Leland Hix, undecided voter from Eau Claire, Wis. Leland Hix

Leland Hix, 62, just outside of Eau Claire, Wis.: Controlling the deficit and debt; Supreme Court nominees

"I'd like to hear either or both of them tell me how they're going to raise taxes on everybody and cut entitlements because that's what's going to have to happen to lower the deficit.

"I find both of them to be pandering to the bases -- both political parties are just trying to put their agenda first and not really look at what's best for the country. That's why I'm undecided -- both candidates are at the fringes of their parties.

"I think the economy would solve itself if we could get the deficit under control and bring back the manufacturing jobs which have gone overseas. Right now both parties are just pandering to big business.

"I'm not optimistic it's going to be solved. Supposedly when [Congress] put together the budget plan -- the sequestration -- they threw the kitchen sink in and said, 'we'll fix it later.' Well, we're at the election, they haven't fixed it. Both parties took a polarized stance, and I don't see how that is going to change after this election. I'm not optimistic it's going to be solved. The best thing that can happen is the Bush tax cuts expire, and you've got to start cutting spending.

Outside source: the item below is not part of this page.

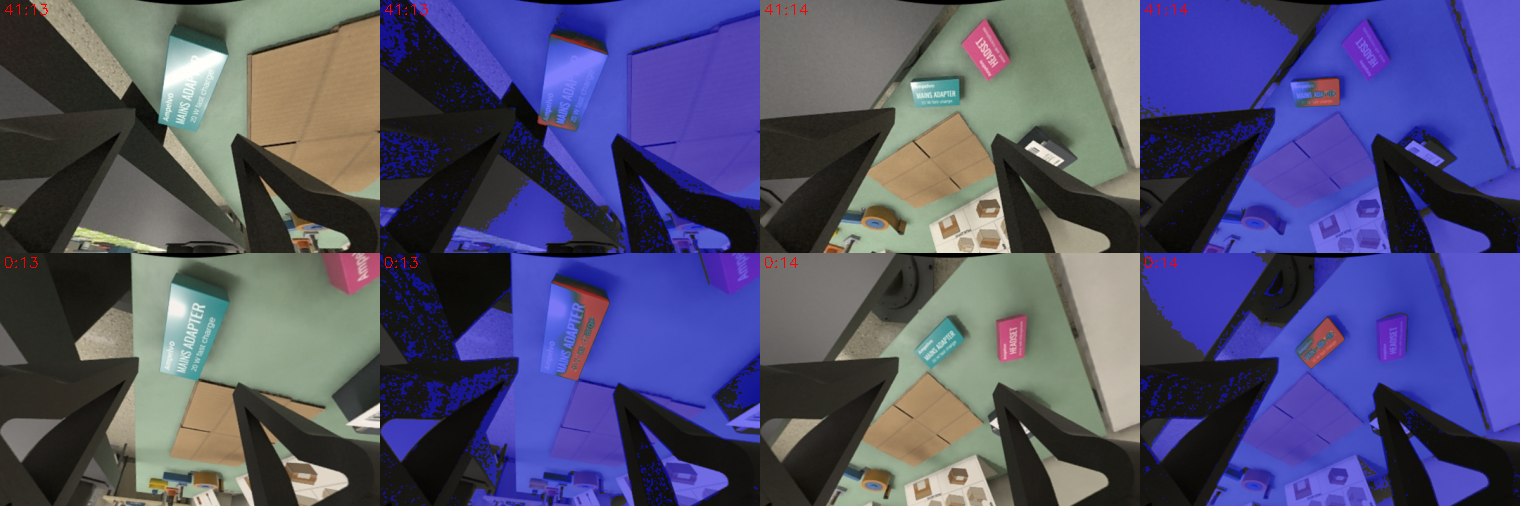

"No moderates can make it through the primary elections, and to make matters even worse, you've got the Supreme Court with this Citizens United ruling -- Obama says we need a constitutional amendment [to reverse that]. The one reason I would vote for Obama right now is so we could get a more progressive Supreme Court. And I think it's pitiful I should feel that way.

"We've got to get rid of these super PACs. Do we really want someone buying the election? There are too many people who look at ads, and that's what shapes their opinion."

Linnea Eckhardt, 72, Denver, Colo.: Fighting Mexican cartels, health care

"Foreign policy, that's what I want to hear about. I read the Treasury Department is going after MS-13, wherever they're putting their money, so I thought that was good news. I'm really anxious to see that in the debate.

"I am very interested to see what they were going to do with the Mexican cartels and all the crime and how it's spilling over here. We live in the northern part of Denver. We're considered a poorer neighborhood, mostly Hispanic, and we see a lot of the results. I have great-granddaughters whose father is in Mexico City, and they would like to see their dad, but the crime rate is so bad they're afraid to let them see their father.

"I voted for Obama in 2008. On some things I think he's tried really hard... but I'm not satisfied with the foreign policy, especially with all that stuff going on in the Middle East and Afghanistan. I just don't see any sense to some of it -- and why they let that happen to the embassy in Libya when they had asked for help and they weren't given the help.

"I also wouldn't mind hearing a little more detail about how they feel about health insurance and Social Security, both of those issues. The first debate made Mitt Romney look a little bit better than he had at first. He seemed a little more self assured and more like a leader, but I'm still questioning some of his policies. Some of his policies didn't quite make sense to me. If he doesn't make more sense to me, I would definitely consider Obama, depending on how his foreign policies come out.

"On health care, I didn't quite understand exactly what Romney was going to be doing. It sounded like he wanted to eliminate everything Obama had done, and what he would replace it with, I wasn't sure. It left me thinking maybe they didn't want people fully understanding what they had in mind. I still have a little time to study."